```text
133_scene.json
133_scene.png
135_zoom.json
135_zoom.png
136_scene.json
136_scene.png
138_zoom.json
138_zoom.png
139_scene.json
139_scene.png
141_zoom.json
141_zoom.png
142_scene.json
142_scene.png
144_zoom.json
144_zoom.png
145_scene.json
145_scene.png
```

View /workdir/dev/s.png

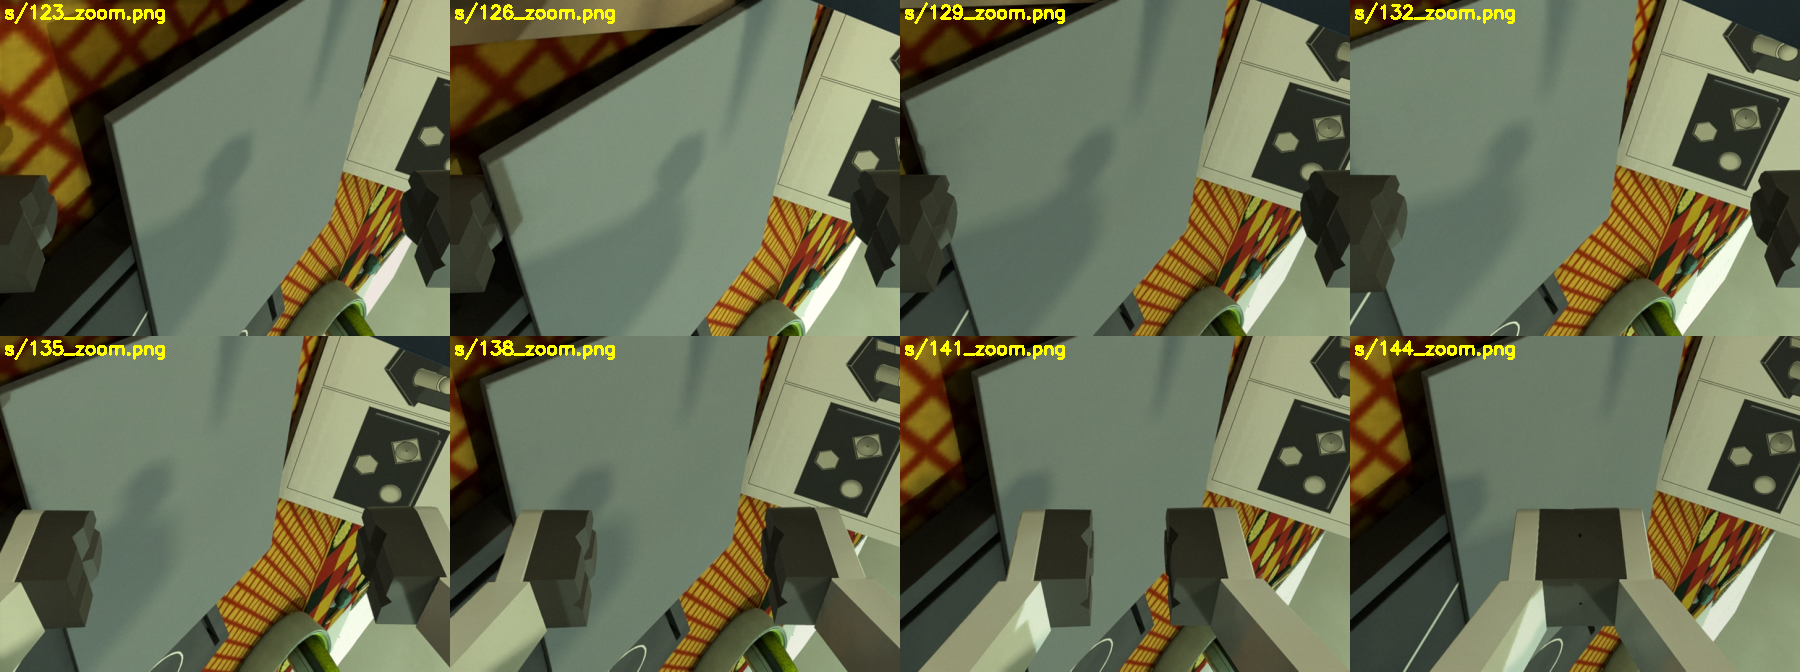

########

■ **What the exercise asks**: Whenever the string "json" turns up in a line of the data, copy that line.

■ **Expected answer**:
133_scene.json
135_zoom.json
136_scene.json
138_zoom.json
139_scene.json
141_zoom.json
142_scene.json
144_zoom.json
145_scene.json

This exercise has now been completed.